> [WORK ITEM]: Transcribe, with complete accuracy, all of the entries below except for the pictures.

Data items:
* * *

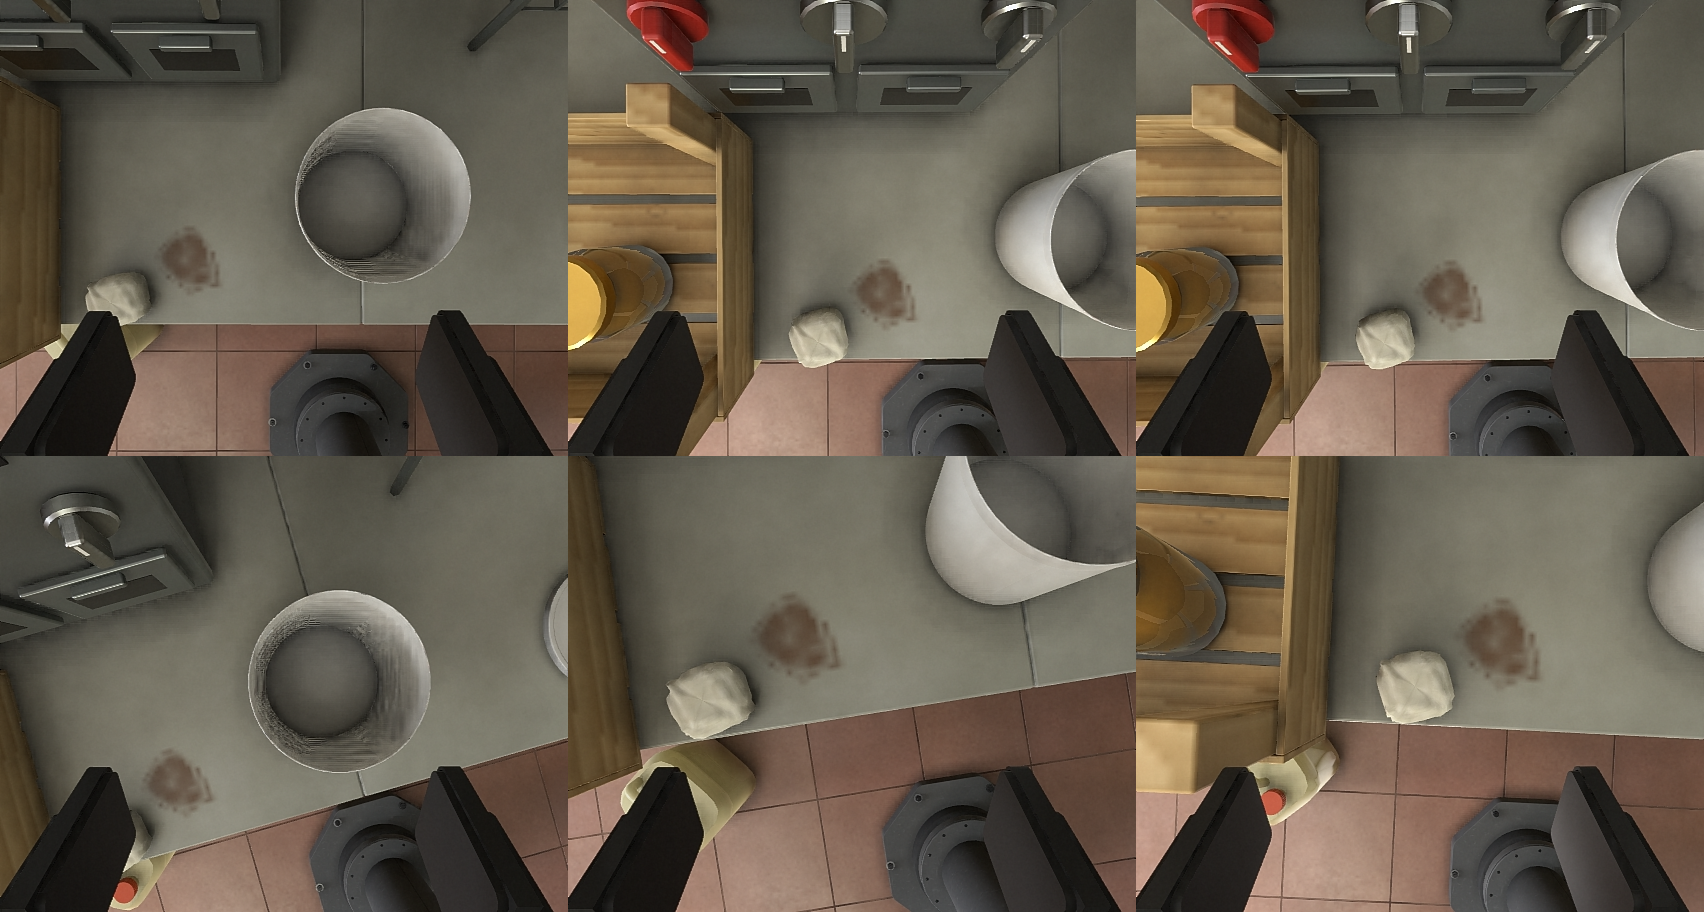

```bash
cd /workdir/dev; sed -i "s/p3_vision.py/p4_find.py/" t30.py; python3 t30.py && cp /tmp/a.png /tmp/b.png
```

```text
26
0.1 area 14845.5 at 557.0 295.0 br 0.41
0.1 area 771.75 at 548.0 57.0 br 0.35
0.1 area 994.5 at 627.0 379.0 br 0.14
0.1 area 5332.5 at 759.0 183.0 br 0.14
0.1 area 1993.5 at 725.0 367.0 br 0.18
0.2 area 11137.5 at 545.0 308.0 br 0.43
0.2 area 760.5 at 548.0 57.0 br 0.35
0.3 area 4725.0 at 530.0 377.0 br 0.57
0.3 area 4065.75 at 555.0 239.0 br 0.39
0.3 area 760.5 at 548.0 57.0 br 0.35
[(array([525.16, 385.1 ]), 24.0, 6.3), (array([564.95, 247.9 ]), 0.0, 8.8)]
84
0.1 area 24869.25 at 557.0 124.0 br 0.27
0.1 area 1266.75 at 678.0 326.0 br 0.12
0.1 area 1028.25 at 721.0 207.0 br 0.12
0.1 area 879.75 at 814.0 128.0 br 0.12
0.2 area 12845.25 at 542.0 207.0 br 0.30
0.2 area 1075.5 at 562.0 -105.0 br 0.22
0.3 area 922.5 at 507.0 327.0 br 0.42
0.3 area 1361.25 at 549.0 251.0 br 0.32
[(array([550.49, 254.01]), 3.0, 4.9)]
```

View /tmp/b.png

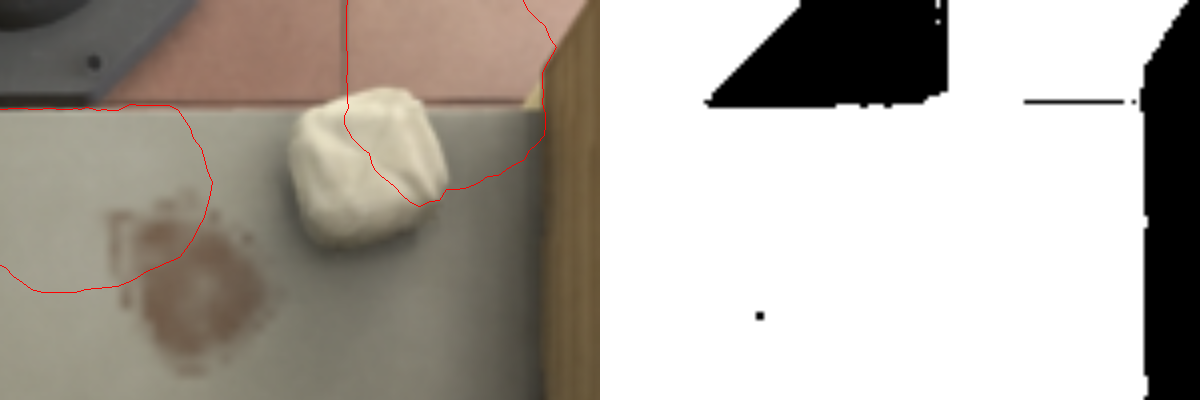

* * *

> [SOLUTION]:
```bash
cd /workdir/dev; sed -i "s/p3_vision.py/p4_find.py/" t30.py; python3 t30.py && cp /tmp/a.png /tmp/b.png
```

```text
26
0.1 area 14845.5 at 557.0 295.0 br 0.41
0.1 area 771.75 at 548.0 57.0 br 0.35
0.1 area 994.5 at 627.0 379.0 br 0.14
0.1 area 5332.5 at 759.0 183.0 br 0.14
0.1 area 1993.5 at 725.0 367.0 br 0.18
0.2 area 11137.5 at 545.0 308.0 br 0.43
0.2 area 760.5 at 548.0 57.0 br 0.35
0.3 area 4725.0 at 530.0 377.0 br 0.57
0.3 area 4065.75 at 555.0 239.0 br 0.39
0.3 area 760.5 at 548.0 57.0 br 0.35
[(array([525.16, 385.1 ]), 24.0, 6.3), (array([564.95, 247.9 ]), 0.0, 8.8)]
84
0.1 area 24869.25 at 557.0 124.0 br 0.27
0.1 area 1266.75 at 678.0 326.0 br 0.12
0.1 area 1028.25 at 721.0 207.0 br 0.12
0.1 area 879.75 at 814.0 128.0 br 0.12
0.2 area 12845.25 at 542.0 207.0 br 0.30
0.2 area 1075.5 at 562.0 -105.0 br 0.22
0.3 area 922.5 at 507.0 327.0 br 0.42
0.3 area 1361.25 at 549.0 251.0 br 0.32
[(array([550.49, 254.01]), 3.0, 4.9)]
```

View /tmp/b.png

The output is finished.